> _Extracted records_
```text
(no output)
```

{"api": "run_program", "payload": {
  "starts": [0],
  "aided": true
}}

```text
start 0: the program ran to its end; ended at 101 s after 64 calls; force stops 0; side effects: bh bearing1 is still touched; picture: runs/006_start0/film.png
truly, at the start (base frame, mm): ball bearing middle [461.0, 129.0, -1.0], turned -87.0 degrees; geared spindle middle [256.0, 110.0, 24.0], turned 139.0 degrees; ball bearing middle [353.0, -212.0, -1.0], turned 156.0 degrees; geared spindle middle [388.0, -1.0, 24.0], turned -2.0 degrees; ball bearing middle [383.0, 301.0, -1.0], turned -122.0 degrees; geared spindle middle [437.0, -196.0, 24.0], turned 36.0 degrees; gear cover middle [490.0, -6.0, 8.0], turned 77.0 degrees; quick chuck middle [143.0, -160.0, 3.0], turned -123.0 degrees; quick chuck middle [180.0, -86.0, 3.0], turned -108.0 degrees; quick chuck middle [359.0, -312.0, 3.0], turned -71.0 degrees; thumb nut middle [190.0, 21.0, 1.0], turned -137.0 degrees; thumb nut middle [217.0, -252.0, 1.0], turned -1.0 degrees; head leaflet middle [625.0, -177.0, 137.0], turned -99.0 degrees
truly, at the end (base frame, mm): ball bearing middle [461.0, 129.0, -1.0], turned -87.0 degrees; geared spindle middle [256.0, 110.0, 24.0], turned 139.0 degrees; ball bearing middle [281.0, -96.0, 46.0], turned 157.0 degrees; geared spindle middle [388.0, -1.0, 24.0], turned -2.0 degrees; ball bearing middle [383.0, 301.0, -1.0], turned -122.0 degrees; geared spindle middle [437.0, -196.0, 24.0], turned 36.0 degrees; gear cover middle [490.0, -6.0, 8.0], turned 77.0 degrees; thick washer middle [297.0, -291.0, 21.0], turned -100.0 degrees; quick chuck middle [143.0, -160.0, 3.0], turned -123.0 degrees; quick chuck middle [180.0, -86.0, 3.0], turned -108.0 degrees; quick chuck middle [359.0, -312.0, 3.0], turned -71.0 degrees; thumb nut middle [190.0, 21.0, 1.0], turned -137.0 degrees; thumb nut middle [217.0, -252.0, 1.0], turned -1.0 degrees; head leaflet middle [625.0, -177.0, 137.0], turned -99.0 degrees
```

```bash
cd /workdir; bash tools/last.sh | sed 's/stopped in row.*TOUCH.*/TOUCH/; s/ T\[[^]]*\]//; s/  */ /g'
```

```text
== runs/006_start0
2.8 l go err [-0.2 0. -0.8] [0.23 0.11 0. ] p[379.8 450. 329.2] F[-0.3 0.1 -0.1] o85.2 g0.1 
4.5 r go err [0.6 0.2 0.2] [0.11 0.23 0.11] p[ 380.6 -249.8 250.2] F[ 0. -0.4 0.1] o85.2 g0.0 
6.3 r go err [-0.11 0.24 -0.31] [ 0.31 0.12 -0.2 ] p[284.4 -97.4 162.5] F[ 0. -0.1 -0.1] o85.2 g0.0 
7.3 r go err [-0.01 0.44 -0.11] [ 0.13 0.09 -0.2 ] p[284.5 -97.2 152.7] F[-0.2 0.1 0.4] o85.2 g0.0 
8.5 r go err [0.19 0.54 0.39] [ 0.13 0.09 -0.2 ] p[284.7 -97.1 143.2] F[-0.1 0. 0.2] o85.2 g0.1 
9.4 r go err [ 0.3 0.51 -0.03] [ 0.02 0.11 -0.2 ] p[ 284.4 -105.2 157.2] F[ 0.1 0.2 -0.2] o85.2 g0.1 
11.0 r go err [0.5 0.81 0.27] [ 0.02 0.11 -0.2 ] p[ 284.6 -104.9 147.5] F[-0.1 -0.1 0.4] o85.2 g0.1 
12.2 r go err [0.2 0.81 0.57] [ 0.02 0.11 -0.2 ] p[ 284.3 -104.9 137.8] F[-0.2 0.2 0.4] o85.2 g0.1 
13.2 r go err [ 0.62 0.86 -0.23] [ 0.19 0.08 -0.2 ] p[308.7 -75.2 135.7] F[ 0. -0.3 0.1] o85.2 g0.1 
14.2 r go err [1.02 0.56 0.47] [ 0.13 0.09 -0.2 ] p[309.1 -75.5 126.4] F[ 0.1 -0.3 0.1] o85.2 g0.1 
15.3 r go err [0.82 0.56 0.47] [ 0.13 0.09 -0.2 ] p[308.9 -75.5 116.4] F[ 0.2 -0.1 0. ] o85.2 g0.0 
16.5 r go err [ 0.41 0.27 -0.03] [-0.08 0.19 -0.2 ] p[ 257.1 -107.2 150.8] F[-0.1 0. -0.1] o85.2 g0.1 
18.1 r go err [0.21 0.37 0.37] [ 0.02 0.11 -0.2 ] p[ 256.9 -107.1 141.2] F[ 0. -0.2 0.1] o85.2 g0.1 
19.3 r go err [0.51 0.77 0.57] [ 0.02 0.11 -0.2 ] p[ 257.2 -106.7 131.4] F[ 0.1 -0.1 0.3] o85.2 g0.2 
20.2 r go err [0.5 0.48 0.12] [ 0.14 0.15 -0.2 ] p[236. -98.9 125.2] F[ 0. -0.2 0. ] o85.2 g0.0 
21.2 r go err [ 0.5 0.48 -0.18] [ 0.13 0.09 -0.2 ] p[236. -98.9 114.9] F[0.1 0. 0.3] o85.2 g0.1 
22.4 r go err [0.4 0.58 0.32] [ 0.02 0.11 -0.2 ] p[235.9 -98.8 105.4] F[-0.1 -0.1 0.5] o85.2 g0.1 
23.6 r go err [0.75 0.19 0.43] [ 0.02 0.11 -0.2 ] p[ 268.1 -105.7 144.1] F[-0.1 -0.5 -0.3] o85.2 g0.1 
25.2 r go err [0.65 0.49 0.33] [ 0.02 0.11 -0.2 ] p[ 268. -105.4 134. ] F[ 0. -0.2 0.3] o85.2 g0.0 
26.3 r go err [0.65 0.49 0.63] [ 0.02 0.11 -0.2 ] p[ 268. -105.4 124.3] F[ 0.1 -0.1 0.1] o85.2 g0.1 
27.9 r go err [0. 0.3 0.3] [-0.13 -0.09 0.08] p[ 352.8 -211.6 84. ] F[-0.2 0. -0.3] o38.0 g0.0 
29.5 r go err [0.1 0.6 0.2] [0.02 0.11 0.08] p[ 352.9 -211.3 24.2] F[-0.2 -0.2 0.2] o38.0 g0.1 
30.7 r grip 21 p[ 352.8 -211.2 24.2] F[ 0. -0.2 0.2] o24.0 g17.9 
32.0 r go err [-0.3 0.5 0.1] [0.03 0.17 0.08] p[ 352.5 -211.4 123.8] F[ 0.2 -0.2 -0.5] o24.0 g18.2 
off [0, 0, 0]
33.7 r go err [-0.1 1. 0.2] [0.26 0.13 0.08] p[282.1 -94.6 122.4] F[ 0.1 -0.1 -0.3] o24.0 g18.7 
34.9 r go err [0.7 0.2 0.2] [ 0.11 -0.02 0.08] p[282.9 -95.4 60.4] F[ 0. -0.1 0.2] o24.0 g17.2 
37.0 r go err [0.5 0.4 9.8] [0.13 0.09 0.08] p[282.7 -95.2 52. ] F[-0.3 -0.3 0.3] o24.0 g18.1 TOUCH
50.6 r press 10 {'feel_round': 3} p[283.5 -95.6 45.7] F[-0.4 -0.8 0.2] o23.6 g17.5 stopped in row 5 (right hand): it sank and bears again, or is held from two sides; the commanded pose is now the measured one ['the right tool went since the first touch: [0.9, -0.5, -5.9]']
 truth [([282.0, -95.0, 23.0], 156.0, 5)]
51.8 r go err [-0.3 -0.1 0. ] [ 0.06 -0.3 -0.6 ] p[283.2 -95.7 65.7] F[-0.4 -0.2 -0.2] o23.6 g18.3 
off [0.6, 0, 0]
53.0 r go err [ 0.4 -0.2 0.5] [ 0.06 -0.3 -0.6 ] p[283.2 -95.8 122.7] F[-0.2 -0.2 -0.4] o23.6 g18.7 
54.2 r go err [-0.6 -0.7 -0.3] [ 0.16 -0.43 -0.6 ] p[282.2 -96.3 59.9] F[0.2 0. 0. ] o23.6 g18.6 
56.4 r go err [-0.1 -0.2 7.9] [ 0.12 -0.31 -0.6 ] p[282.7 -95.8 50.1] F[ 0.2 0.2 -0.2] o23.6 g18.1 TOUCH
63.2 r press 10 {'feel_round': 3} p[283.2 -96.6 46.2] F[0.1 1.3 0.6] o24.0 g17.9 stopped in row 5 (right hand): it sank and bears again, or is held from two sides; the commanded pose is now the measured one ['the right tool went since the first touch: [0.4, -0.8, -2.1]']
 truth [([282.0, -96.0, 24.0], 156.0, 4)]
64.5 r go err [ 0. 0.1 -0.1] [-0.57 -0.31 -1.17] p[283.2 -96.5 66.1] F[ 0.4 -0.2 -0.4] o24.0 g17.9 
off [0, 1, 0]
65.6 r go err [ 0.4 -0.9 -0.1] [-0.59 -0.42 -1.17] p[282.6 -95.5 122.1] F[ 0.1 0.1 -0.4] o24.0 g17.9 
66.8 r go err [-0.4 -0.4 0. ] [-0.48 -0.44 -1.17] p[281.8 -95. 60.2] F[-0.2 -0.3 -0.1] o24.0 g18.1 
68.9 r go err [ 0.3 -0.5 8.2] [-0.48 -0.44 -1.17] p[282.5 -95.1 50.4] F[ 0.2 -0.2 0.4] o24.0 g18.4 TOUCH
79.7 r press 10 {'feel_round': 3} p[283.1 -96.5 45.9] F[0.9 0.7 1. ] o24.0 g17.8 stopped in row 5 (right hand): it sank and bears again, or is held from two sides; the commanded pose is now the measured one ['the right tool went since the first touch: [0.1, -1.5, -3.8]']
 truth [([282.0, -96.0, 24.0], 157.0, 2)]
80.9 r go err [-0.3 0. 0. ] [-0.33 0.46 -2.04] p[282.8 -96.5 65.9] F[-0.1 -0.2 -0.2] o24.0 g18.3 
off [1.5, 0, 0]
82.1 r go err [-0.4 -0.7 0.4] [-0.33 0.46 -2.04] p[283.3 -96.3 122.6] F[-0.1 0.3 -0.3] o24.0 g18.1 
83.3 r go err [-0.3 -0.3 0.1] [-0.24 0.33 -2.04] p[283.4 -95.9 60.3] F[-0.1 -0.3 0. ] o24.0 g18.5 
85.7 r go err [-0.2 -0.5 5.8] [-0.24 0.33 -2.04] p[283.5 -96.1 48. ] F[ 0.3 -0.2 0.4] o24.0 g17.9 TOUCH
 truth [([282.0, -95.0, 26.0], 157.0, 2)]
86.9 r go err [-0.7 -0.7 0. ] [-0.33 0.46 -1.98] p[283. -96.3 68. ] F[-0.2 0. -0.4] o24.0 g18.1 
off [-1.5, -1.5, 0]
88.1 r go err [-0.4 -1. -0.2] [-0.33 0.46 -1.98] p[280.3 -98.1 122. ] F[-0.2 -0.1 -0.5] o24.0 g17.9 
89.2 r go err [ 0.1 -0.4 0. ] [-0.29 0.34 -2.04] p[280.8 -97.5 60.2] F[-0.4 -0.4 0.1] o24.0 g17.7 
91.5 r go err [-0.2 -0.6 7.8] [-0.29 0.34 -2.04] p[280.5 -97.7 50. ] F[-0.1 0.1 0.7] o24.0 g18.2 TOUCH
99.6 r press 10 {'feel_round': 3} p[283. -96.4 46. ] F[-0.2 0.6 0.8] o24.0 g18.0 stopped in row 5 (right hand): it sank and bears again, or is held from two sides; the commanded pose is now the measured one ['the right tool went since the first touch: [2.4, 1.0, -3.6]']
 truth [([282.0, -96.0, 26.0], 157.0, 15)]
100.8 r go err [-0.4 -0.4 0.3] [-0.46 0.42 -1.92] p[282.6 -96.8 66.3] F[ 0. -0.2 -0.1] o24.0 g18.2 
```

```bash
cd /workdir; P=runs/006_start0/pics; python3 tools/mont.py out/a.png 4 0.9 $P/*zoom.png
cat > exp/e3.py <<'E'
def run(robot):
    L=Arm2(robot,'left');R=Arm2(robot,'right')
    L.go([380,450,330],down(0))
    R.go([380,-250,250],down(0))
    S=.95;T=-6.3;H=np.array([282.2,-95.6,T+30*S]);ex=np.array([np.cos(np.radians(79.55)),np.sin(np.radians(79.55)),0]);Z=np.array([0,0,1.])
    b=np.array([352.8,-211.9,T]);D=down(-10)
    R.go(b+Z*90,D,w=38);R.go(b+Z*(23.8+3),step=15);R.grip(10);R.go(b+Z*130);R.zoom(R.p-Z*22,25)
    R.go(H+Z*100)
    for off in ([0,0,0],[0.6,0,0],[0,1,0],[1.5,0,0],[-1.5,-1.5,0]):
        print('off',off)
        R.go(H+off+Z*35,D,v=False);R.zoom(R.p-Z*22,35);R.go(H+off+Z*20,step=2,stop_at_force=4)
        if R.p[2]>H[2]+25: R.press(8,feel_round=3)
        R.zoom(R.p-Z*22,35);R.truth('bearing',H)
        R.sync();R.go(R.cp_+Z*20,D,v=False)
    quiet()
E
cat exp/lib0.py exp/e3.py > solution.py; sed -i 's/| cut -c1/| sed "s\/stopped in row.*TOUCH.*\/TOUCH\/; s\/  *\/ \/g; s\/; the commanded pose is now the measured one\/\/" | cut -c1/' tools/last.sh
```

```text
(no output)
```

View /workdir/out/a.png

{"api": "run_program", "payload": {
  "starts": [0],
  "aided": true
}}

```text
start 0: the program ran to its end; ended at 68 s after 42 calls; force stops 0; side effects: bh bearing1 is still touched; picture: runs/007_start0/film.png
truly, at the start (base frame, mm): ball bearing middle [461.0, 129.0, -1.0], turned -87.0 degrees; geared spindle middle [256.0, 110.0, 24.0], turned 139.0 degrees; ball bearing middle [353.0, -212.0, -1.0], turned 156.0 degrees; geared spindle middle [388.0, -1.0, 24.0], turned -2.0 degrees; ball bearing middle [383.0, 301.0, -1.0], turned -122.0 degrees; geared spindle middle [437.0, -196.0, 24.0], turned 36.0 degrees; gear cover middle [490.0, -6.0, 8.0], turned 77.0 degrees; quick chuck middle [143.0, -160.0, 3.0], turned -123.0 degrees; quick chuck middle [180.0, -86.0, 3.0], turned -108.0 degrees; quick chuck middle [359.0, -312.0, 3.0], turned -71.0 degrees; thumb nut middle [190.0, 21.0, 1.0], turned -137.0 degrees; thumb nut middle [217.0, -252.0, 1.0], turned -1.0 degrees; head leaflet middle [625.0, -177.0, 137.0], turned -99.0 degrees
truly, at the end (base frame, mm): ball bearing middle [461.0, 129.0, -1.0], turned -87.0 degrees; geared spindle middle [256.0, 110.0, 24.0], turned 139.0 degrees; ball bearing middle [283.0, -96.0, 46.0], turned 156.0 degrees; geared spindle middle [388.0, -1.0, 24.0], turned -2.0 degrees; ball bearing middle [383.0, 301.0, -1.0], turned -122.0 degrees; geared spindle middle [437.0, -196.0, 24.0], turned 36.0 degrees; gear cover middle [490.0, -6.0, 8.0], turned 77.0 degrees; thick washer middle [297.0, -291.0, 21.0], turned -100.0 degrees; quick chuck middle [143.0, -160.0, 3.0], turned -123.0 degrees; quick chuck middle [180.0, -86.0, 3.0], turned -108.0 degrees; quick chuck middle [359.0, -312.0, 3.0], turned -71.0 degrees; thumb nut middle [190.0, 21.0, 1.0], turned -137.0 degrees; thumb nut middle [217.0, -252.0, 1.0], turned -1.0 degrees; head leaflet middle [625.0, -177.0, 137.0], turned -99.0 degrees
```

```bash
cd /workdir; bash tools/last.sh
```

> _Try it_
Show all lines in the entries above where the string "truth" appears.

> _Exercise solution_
 truth [([282.0, -95.0, 23.0], 156.0, 5)]
 truth [([282.0, -96.0, 24.0], 156.0, 4)]
 truth [([282.0, -96.0, 24.0], 157.0, 2)]
 truth [([282.0, -95.0, 26.0], 157.0, 2)]
 truth [([282.0, -96.0, 26.0], 157.0, 15)]
        R.zoom(R.p-Z*22,35);R.truth('bearing',H)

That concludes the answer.